Fears are mounting over the potential dangers of a large-scale lithium battery at Greenbank set to transform Logan’s renewable energy capacity.

Battery Energy Storage Systems (BESS) like the one currently being built at Greenbank have been hailed as the future of renewable energy, able to store and discharge enough energy to power 66,000 homes for two hours during the evening peak.

Hundreds have popped up all over the world.

But a series of large-scale fires, including one in Queensland last year, are making some Greenbank residents nervous.

A spokesperson from the company developing the battery, CS Energy, said megapack fires were “extremely rare”.

“Testing shows that if one occurs, Megapack safety systems can control and contain a fire within a unit,” the spokesperson said.

She said the gases produced from a battery fire would be similar to those released during a “typical structure fire of a building or other infrastructure”.

“Only trace amounts of acid gases are released during a Megapack fire, and these gases come from burning plastics and not battery cells,” she said.

“The concentrations are small enough that they are quickly diluted upon contact with the air, meaning there would be no negative impact to air quality in the surrounding area.”

Local resident Bruce Fraser said the battery’s renewable capabilities and grid benefits were “absolutely crushed by the potential disaster effects”.

He said the major concern wasn’t the fire itself; rather the “fallout”.

“You’ve got 20,000 people living around here in all these estates, and [during a fire] all the hydro fluoride, carbon monoxide and lithium nanoparticles floating everywhere, will go whatever way the wind blows, and half the people drink from their water tanks,” Mr Fraser said.

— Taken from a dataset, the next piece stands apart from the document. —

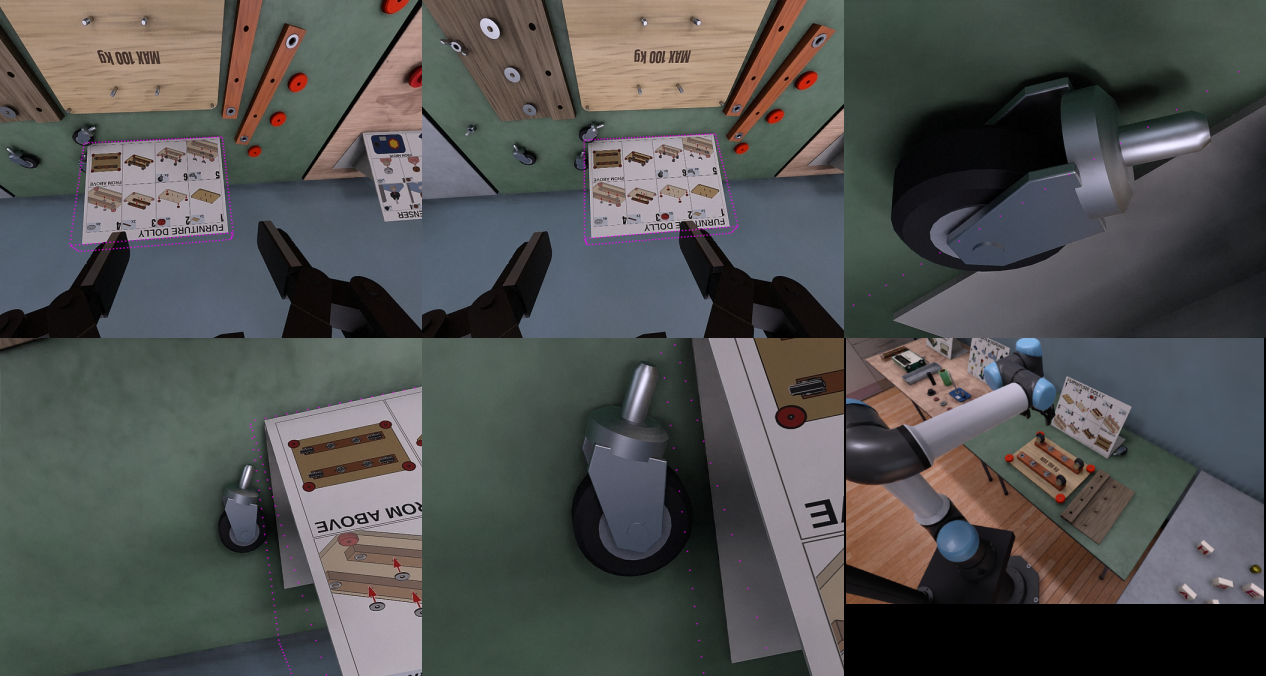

Mr Fraser is concerned about the possibility of a “mass gassing” with lithium toxins contaminating surrounding suburbs.

But the developer of the battery maintains if a fire were to break out, the fallout would be akin to that of a “building fire”.

“Look at our roads, we can’t even survive a flood, half the roads were cut-off… so if we were to have a battery fire in those conditions, you’ll never be able to get medical assistance to that area,” Mr Fraser.

“We can’t be protected.”

Greenbank resident Bruce Fraser outside the site where a $300 million renewable energy storage facility is being built.

Mr Fraser serves as the chairman of a local group, known as the New Beith Baptist Church Power Liaison Team, advocating against the installation of the battery.

“I’m all for having a big battery system, just not in the middle of 20,000 residents with poor road networks,” he said.

“Of the 81 fires around the world, 30 of them have been in the last two years.

“Technology is getting better, but we don’t want Greenbank to appear on the list of fires.”

The individual batteries, known as “megapacks”, are made by Tesla.

Tesla’s advice to Australian fire departments is to allow a battery blaze to simply burn out.

“If there’s a fire, they won’t put it out, it’ll burn itself out and that’s just not acceptable,” Mr Fraser said.

Tesla’s megapacks are made using lithium iron phosphate (also known as lithium ferro phosphate, LFP, or LiFePO4).

The CS Energy spokesperson said this was a “different battery chemistry” from lithium ion (Li-ion), which is often used in mobile phones, laptops and electric bikes.

LFP is the safest lithium chemistry available,” the spokesperson said.

“Safety is the top priority for CS Energy.

“”We have partnered with Tesla for this project because they set the industry benchmark for energy storage product design and safety. 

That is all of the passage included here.